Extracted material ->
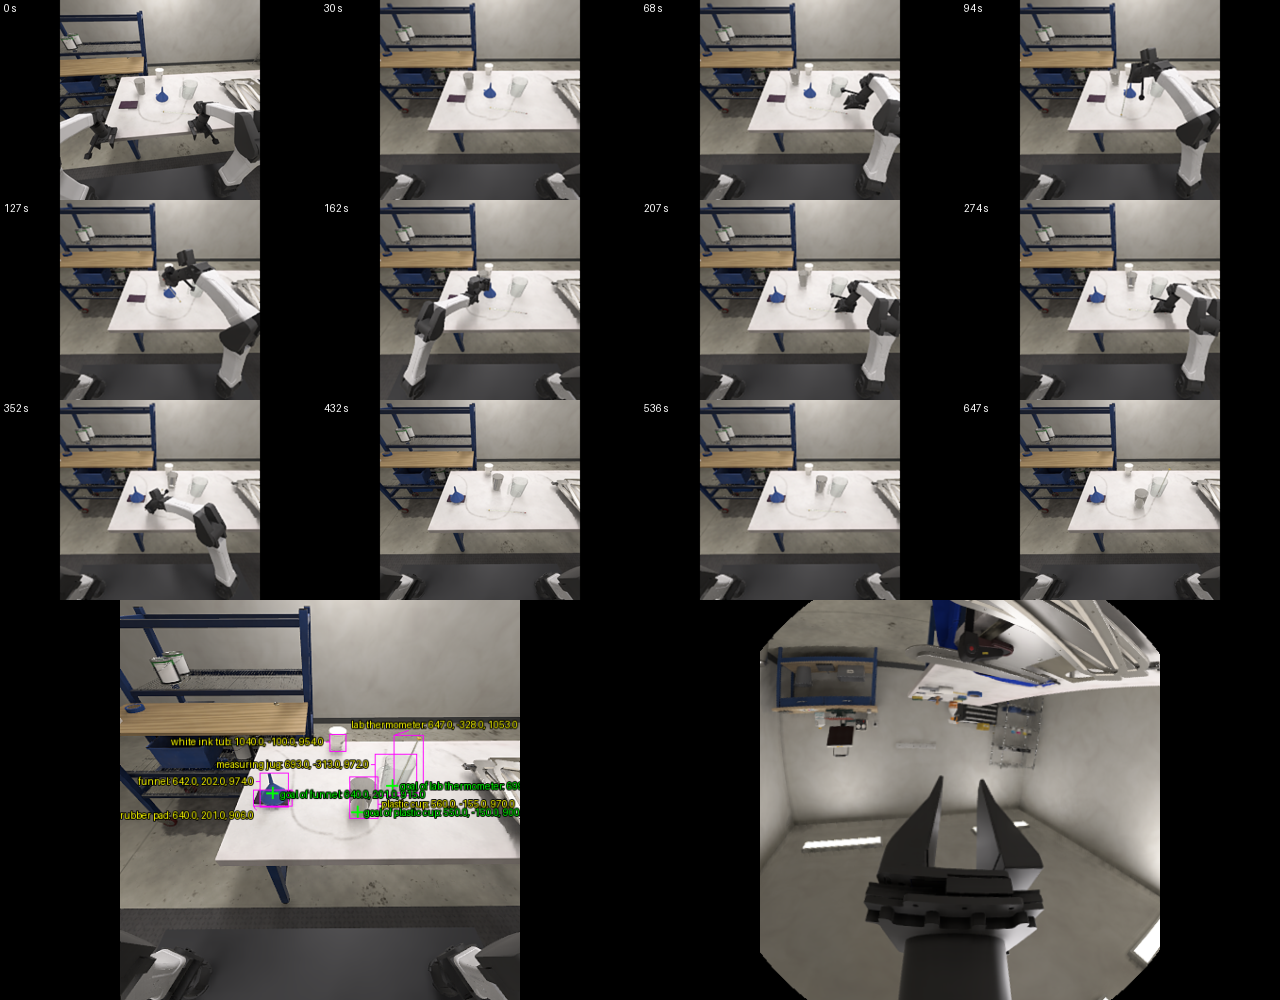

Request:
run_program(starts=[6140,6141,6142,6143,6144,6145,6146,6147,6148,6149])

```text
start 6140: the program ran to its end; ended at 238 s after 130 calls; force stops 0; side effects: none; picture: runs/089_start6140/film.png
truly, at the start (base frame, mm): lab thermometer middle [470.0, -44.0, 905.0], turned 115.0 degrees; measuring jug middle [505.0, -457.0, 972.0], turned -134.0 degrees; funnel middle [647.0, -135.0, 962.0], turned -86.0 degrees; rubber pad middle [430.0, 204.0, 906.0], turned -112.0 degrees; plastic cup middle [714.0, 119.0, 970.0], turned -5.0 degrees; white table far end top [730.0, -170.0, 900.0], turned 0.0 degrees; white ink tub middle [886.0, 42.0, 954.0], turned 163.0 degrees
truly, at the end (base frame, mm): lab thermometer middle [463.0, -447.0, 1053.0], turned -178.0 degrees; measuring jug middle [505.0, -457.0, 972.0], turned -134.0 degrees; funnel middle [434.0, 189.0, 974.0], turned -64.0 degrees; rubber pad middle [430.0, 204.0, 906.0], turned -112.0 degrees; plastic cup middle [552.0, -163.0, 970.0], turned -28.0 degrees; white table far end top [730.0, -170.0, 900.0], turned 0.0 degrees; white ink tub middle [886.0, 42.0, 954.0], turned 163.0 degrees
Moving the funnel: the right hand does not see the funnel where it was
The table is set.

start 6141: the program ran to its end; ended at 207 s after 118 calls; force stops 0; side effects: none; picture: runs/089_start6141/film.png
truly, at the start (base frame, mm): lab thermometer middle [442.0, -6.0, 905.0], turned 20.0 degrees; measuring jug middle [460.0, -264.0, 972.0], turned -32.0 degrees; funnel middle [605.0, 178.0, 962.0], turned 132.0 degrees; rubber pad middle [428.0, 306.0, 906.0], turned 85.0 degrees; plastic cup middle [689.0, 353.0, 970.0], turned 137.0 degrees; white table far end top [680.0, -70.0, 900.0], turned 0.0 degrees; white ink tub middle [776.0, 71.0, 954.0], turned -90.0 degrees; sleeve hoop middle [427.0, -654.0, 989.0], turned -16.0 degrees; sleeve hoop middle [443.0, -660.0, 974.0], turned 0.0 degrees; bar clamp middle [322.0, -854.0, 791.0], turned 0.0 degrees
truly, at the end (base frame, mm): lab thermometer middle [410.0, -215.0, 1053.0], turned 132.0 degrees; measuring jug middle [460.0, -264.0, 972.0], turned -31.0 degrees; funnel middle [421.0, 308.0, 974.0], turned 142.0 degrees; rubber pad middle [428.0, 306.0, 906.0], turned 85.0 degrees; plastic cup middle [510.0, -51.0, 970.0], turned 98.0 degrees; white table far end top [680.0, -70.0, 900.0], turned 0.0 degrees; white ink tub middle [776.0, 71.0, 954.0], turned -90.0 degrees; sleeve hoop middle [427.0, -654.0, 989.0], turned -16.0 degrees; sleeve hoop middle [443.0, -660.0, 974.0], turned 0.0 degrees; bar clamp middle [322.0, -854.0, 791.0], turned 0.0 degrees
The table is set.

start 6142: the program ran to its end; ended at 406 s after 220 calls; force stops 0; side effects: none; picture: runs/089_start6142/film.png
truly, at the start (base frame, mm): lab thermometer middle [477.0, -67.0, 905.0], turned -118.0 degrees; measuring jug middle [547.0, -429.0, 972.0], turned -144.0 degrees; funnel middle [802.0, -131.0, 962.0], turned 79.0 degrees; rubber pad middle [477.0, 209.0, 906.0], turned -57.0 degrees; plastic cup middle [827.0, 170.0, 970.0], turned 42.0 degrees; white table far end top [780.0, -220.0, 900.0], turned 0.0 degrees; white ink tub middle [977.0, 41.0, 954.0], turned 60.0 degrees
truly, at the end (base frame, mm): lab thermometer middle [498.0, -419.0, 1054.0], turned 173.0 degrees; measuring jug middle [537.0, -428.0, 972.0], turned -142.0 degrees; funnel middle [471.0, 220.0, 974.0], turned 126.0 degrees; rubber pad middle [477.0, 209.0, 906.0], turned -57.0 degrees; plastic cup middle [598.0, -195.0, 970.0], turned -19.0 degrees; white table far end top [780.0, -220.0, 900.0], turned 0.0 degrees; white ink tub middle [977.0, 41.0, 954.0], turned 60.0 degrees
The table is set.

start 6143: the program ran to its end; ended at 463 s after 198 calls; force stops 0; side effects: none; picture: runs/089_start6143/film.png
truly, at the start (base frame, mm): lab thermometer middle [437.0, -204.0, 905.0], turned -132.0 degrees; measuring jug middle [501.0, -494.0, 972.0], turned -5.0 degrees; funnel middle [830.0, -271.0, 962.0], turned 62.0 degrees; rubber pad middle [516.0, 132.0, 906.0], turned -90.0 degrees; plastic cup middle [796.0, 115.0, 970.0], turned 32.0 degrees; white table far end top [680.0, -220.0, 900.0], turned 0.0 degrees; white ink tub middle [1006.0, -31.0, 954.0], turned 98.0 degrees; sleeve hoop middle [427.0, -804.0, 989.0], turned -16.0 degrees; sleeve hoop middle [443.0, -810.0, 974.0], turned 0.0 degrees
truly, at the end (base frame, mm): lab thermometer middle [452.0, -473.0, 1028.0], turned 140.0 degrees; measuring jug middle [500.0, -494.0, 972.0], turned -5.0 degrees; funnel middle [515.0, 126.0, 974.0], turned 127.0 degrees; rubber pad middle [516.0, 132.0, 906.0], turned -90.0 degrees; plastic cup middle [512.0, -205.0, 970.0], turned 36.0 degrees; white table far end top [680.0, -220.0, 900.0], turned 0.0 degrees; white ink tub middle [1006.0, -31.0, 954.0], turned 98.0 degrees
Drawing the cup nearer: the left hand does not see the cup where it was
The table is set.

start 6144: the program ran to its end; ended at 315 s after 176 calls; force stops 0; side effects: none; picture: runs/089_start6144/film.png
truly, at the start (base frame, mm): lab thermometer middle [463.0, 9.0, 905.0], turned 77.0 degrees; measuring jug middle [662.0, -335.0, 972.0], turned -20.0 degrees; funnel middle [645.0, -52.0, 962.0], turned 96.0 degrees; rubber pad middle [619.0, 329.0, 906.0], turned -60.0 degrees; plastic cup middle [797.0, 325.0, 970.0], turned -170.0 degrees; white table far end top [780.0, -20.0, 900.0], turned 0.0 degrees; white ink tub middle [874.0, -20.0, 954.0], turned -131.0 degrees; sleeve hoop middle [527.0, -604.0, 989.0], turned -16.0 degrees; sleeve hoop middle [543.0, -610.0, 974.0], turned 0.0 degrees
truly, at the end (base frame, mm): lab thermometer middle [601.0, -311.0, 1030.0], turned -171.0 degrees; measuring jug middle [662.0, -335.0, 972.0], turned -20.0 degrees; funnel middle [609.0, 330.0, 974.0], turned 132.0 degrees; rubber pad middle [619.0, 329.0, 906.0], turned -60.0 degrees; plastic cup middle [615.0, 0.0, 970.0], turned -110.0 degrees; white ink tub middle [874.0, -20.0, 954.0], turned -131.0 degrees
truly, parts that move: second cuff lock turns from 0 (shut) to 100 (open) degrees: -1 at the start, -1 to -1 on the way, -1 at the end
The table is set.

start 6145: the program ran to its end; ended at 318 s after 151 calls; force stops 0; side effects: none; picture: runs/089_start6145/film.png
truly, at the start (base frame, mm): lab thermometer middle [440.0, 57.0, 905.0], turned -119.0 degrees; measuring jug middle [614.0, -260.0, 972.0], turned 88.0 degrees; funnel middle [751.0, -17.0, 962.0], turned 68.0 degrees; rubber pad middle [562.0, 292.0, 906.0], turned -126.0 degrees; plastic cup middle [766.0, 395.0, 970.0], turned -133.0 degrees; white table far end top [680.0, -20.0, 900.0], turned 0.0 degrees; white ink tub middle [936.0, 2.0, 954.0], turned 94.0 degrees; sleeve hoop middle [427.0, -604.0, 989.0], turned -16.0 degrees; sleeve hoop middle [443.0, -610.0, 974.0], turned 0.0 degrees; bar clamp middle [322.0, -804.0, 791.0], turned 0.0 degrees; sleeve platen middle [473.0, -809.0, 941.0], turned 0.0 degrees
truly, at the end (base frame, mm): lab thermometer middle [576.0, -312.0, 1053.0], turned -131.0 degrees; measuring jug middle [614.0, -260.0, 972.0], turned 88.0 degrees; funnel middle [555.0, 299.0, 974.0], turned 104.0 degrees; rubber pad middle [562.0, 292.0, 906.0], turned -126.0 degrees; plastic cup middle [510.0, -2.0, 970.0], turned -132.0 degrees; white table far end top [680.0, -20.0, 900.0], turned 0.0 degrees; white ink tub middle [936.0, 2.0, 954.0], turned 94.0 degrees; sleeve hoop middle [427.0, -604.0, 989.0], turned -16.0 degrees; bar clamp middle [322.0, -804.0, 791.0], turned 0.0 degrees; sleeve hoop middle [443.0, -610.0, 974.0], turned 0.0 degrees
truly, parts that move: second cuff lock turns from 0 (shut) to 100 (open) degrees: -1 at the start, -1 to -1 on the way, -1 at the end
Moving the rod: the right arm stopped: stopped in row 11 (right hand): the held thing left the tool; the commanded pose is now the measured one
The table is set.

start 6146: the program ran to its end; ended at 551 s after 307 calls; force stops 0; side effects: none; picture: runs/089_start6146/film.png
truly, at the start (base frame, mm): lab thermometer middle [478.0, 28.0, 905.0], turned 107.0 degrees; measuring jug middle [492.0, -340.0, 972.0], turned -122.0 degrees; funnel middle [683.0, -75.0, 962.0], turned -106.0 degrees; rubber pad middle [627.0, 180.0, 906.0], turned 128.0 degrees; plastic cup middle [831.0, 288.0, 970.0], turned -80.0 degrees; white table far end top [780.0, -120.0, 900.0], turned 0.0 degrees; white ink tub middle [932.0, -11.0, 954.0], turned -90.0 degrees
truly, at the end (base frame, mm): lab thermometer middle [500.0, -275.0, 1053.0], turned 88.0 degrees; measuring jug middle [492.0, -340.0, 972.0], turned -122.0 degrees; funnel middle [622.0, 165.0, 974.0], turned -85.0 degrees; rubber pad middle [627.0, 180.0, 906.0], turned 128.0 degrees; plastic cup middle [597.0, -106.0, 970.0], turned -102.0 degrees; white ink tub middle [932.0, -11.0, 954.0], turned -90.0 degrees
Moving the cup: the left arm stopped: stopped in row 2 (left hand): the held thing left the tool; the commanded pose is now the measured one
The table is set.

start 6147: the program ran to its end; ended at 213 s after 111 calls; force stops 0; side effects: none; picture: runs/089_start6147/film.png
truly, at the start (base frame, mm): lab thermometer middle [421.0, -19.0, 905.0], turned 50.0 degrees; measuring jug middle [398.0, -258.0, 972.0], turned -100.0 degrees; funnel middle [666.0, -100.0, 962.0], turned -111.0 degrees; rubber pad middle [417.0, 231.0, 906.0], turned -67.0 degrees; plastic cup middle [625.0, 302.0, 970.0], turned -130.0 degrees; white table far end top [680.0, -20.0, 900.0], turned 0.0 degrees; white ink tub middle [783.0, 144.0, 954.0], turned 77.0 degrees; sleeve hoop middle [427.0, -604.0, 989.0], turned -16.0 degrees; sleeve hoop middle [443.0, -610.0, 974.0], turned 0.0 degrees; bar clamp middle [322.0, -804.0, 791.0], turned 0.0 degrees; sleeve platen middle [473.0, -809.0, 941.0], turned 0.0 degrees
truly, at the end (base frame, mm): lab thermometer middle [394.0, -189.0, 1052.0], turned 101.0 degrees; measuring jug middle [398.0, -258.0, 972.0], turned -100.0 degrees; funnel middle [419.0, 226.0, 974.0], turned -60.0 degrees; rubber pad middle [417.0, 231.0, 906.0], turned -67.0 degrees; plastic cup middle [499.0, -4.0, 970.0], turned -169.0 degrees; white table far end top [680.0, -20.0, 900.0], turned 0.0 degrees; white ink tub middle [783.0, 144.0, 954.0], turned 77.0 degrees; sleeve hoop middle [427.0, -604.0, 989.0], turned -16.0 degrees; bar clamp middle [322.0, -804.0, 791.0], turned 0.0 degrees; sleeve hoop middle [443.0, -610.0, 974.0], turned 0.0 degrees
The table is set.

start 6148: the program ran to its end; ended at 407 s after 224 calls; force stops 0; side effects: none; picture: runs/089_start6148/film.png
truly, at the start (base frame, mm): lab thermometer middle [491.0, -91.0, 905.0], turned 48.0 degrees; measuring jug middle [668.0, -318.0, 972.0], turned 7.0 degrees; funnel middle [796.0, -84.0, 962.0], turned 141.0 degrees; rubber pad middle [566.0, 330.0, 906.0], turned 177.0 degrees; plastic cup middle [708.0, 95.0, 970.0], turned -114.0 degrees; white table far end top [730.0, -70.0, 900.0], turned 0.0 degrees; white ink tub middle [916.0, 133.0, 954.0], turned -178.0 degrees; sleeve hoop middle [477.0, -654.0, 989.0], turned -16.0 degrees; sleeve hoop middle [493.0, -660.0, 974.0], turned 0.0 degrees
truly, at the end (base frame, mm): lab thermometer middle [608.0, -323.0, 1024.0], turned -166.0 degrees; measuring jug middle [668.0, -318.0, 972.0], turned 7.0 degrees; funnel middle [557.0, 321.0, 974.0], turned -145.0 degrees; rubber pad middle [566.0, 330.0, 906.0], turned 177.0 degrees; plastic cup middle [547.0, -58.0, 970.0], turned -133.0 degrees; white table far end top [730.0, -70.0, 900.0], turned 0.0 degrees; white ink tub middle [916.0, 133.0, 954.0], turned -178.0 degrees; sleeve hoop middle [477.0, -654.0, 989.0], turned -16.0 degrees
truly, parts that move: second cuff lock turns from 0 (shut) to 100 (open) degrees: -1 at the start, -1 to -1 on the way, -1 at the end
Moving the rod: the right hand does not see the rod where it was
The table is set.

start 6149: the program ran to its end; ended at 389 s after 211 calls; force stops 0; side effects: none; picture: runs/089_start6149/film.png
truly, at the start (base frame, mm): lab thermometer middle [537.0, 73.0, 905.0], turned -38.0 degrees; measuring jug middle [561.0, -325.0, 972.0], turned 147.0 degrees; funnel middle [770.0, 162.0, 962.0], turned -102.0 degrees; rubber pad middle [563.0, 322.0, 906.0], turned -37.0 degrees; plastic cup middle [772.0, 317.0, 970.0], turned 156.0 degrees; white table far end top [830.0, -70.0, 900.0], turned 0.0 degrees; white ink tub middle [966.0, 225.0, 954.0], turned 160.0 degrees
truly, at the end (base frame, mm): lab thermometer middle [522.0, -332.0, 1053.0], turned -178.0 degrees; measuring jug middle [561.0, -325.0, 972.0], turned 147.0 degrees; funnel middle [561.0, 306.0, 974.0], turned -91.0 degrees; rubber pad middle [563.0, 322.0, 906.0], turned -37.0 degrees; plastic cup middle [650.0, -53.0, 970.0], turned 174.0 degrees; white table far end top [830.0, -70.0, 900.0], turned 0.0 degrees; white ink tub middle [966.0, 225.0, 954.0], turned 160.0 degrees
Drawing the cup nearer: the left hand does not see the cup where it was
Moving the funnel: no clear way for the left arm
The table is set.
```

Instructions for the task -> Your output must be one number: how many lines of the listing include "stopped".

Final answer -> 2